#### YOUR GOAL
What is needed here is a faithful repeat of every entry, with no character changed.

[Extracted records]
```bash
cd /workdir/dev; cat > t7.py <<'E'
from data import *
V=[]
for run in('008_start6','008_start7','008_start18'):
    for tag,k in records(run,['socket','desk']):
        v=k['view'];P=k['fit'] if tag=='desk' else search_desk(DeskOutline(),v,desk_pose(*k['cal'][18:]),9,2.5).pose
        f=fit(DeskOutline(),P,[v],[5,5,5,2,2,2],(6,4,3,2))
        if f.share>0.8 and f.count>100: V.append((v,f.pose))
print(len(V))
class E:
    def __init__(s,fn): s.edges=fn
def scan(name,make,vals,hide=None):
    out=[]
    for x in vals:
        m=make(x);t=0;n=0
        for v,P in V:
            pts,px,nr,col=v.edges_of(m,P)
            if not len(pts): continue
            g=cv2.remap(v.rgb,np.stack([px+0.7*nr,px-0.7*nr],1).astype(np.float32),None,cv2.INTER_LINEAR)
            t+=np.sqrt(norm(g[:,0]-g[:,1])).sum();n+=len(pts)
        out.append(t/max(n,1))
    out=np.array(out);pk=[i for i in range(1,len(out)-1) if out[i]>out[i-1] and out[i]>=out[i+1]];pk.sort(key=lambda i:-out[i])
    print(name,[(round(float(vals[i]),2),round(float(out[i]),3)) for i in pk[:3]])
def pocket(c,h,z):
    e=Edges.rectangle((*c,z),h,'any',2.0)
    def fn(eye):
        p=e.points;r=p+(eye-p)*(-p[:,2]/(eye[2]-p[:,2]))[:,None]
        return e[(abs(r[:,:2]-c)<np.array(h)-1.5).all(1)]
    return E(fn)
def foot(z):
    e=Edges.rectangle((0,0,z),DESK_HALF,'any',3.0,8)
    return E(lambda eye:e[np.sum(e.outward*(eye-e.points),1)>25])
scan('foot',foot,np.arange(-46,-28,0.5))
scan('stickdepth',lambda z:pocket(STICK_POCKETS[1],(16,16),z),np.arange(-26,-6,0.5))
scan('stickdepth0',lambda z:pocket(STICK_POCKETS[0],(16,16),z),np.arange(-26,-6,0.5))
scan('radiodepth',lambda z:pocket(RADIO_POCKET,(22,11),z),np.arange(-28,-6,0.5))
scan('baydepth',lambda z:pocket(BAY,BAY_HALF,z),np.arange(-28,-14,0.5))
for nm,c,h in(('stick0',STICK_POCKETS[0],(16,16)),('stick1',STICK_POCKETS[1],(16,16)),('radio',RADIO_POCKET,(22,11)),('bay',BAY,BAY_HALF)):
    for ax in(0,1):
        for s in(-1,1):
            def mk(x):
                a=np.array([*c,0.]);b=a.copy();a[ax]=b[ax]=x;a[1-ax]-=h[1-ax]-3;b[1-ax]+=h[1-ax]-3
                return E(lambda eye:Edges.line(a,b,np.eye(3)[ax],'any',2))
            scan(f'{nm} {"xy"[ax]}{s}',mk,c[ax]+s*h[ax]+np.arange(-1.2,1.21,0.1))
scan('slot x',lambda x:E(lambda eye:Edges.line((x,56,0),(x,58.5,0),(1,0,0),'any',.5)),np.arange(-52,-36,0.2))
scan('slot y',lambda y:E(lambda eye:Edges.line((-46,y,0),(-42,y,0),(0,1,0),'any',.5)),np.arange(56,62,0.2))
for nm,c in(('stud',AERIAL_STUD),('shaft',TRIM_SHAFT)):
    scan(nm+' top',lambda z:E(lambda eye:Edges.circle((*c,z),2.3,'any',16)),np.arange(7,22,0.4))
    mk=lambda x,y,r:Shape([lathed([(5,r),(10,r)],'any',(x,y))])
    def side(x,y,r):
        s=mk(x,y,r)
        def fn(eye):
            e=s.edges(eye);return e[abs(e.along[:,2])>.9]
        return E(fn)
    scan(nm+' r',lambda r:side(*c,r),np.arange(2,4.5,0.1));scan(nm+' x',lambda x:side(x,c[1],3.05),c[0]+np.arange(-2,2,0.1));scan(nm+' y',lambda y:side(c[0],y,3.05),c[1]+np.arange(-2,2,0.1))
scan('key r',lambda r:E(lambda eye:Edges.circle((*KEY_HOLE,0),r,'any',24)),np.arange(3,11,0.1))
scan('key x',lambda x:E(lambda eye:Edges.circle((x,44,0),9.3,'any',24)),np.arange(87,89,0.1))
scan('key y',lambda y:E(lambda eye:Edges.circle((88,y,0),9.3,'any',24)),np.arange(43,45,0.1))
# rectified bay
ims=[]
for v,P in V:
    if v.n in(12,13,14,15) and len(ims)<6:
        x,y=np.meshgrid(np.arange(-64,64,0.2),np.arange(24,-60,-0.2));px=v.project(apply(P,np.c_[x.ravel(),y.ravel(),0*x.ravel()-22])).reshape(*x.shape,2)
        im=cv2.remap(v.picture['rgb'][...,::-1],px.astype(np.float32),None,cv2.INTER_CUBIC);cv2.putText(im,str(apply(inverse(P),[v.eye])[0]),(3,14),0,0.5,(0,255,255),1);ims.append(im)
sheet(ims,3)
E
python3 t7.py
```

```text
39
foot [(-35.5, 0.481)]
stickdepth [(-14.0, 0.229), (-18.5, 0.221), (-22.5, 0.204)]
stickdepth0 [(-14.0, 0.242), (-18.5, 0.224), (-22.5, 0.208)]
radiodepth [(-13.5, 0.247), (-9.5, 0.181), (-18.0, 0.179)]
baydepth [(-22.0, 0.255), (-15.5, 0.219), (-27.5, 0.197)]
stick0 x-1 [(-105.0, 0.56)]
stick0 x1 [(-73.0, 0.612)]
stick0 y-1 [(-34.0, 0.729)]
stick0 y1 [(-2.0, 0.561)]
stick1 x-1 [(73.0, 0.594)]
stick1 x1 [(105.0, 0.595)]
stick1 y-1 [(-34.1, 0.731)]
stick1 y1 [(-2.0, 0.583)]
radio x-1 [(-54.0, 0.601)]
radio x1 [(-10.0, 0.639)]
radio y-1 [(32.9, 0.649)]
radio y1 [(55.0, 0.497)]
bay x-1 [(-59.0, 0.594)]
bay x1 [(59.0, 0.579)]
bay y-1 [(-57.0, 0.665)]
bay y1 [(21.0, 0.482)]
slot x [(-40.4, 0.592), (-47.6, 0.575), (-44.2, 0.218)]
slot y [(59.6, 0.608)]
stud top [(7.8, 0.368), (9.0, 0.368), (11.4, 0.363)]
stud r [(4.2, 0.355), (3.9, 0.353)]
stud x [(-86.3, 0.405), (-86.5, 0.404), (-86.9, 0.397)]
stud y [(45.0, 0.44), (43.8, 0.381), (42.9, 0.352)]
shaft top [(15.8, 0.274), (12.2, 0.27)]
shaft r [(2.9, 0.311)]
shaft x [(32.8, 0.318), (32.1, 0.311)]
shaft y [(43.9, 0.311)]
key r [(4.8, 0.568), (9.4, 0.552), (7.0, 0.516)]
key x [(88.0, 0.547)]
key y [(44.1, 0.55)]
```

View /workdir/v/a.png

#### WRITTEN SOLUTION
```bash
cd /workdir/dev; cat > t7.py <<'E'
from data import *
V=[]
for run in('008_start6','008_start7','008_start18'):
    for tag,k in records(run,['socket','desk']):
        v=k['view'];P=k['fit'] if tag=='desk' else search_desk(DeskOutline(),v,desk_pose(*k['cal'][18:]),9,2.5).pose
        f=fit(DeskOutline(),P,[v],[5,5,5,2,2,2],(6,4,3,2))
        if f.share>0.8 and f.count>100: V.append((v,f.pose))
print(len(V))
class E:
    def __init__(s,fn): s.edges=fn
def scan(name,make,vals,hide=None):
    out=[]
    for x in vals:
        m=make(x);t=0;n=0
        for v,P in V:
            pts,px,nr,col=v.edges_of(m,P)
            if not len(pts): continue
            g=cv2.remap(v.rgb,np.stack([px+0.7*nr,px-0.7*nr],1).astype(np.float32),None,cv2.INTER_LINEAR)
            t+=np.sqrt(norm(g[:,0]-g[:,1])).sum();n+=len(pts)
        out.append(t/max(n,1))
    out=np.array(out);pk=[i for i in range(1,len(out)-1) if out[i]>out[i-1] and out[i]>=out[i+1]];pk.sort(key=lambda i:-out[i])
    print(name,[(round(float(vals[i]),2),round(float(out[i]),3)) for i in pk[:3]])
def pocket(c,h,z):
    e=Edges.rectangle((*c,z),h,'any',2.0)
    def fn(eye):
        p=e.points;r=p+(eye-p)*(-p[:,2]/(eye[2]-p[:,2]))[:,None]
        return e[(abs(r[:,:2]-c)<np.array(h)-1.5).all(1)]
    return E(fn)
def foot(z):
    e=Edges.rectangle((0,0,z),DESK_HALF,'any',3.0,8)
    return E(lambda eye:e[np.sum(e.outward*(eye-e.points),1)>25])
scan('foot',foot,np.arange(-46,-28,0.5))
scan('stickdepth',lambda z:pocket(STICK_POCKETS[1],(16,16),z),np.arange(-26,-6,0.5))
scan('stickdepth0',lambda z:pocket(STICK_POCKETS[0],(16,16),z),np.arange(-26,-6,0.5))
scan('radiodepth',lambda z:pocket(RADIO_POCKET,(22,11),z),np.arange(-28,-6,0.5))
scan('baydepth',lambda z:pocket(BAY,BAY_HALF,z),np.arange(-28,-14,0.5))
for nm,c,h in(('stick0',STICK_POCKETS[0],(16,16)),('stick1',STICK_POCKETS[1],(16,16)),('radio',RADIO_POCKET,(22,11)),('bay',BAY,BAY_HALF)):
    for ax in(0,1):
        for s in(-1,1):
            def mk(x):
                a=np.array([*c,0.]);b=a.copy();a[ax]=b[ax]=x;a[1-ax]-=h[1-ax]-3;b[1-ax]+=h[1-ax]-3
                return E(lambda eye:Edges.line(a,b,np.eye(3)[ax],'any',2))
            scan(f'{nm} {"xy"[ax]}{s}',mk,c[ax]+s*h[ax]+np.arange(-1.2,1.21,0.1))
scan('slot x',lambda x:E(lambda eye:Edges.line((x,56,0),(x,58.5,0),(1,0,0),'any',.5)),np.arange(-52,-36,0.2))
scan('slot y',lambda y:E(lambda eye:Edges.line((-46,y,0),(-42,y,0),(0,1,0),'any',.5)),np.arange(56,62,0.2))
for nm,c in(('stud',AERIAL_STUD),('shaft',TRIM_SHAFT)):
    scan(nm+' top',lambda z:E(lambda eye:Edges.circle((*c,z),2.3,'any',16)),np.arange(7,22,0.4))
    mk=lambda x,y,r:Shape([lathed([(5,r),(10,r)],'any',(x,y))])
    def side(x,y,r):
        s=mk(x,y,r)
        def fn(eye):
            e=s.edges(eye);return e[abs(e.along[:,2])>.9]
        return E(fn)
    scan(nm+' r',lambda r:side(*c,r),np.arange(2,4.5,0.1));scan(nm+' x',lambda x:side(x,c[1],3.05),c[0]+np.arange(-2,2,0.1));scan(nm+' y',lambda y:side(c[0],y,3.05),c[1]+np.arange(-2,2,0.1))
scan('key r',lambda r:E(lambda eye:Edges.circle((*KEY_HOLE,0),r,'any',24)),np.arange(3,11,0.1))
scan('key x',lambda x:E(lambda eye:Edges.circle((x,44,0),9.3,'any',24)),np.arange(87,89,0.1))
scan('key y',lambda y:E(lambda eye:Edges.circle((88,y,0),9.3,'any',24)),np.arange(43,45,0.1))
# rectified bay
ims=[]
for v,P in V:
    if v.n in(12,13,14,15) and len(ims)<6:
        x,y=np.meshgrid(np.arange(-64,64,0.2),np.arange(24,-60,-0.2));px=v.project(apply(P,np.c_[x.ravel(),y.ravel(),0*x.ravel()-22])).reshape(*x.shape,2)
        im=cv2.remap(v.picture['rgb'][...,::-1],px.astype(np.float32),None,cv2.INTER_CUBIC);cv2.putText(im,str(apply(inverse(P),[v.eye])[0]),(3,14),0,0.5,(0,255,255),1);ims.append(im)
sheet(ims,3)
E
python3 t7.py
```

```text
39
foot [(-35.5, 0.481)]
stickdepth [(-14.0, 0.229), (-18.5, 0.221), (-22.5, 0.204)]
stickdepth0 [(-14.0, 0.242), (-18.5, 0.224), (-22.5, 0.208)]
radiodepth [(-13.5, 0.247), (-9.5, 0.181), (-18.0, 0.179)]
baydepth [(-22.0, 0.255), (-15.5, 0.219), (-27.5, 0.197)]
stick0 x-1 [(-105.0, 0.56)]
stick0 x1 [(-73.0, 0.612)]
stick0 y-1 [(-34.0, 0.729)]
stick0 y1 [(-2.0, 0.561)]
stick1 x-1 [(73.0, 0.594)]
stick1 x1 [(105.0, 0.595)]
stick1 y-1 [(-34.1, 0.731)]
stick1 y1 [(-2.0, 0.583)]
radio x-1 [(-54.0, 0.601)]
radio x1 [(-10.0, 0.639)]
radio y-1 [(32.9, 0.649)]
radio y1 [(55.0, 0.497)]
bay x-1 [(-59.0, 0.594)]
bay x1 [(59.0, 0.579)]
bay y-1 [(-57.0, 0.665)]
bay y1 [(21.0, 0.482)]
slot x [(-40.4, 0.592), (-47.6, 0.575), (-44.2, 0.218)]
slot y [(59.6, 0.608)]
stud top [(7.8, 0.368), (9.0, 0.368), (11.4, 0.363)]
stud r [(4.2, 0.355), (3.9, 0.353)]
stud x [(-86.3, 0.405), (-86.5, 0.404), (-86.9, 0.397)]
stud y [(45.0, 0.44), (43.8, 0.381), (42.9, 0.352)]
shaft top [(15.8, 0.274), (12.2, 0.27)]
shaft r [(2.9, 0.311)]
shaft x [(32.8, 0.318), (32.1, 0.311)]
shaft y [(43.9, 0.311)]
key r [(4.8, 0.568), (9.4, 0.552), (7.0, 0.516)]
key x [(88.0, 0.547)]
key y [(44.1, 0.55)]
```

View /workdir/v/a.png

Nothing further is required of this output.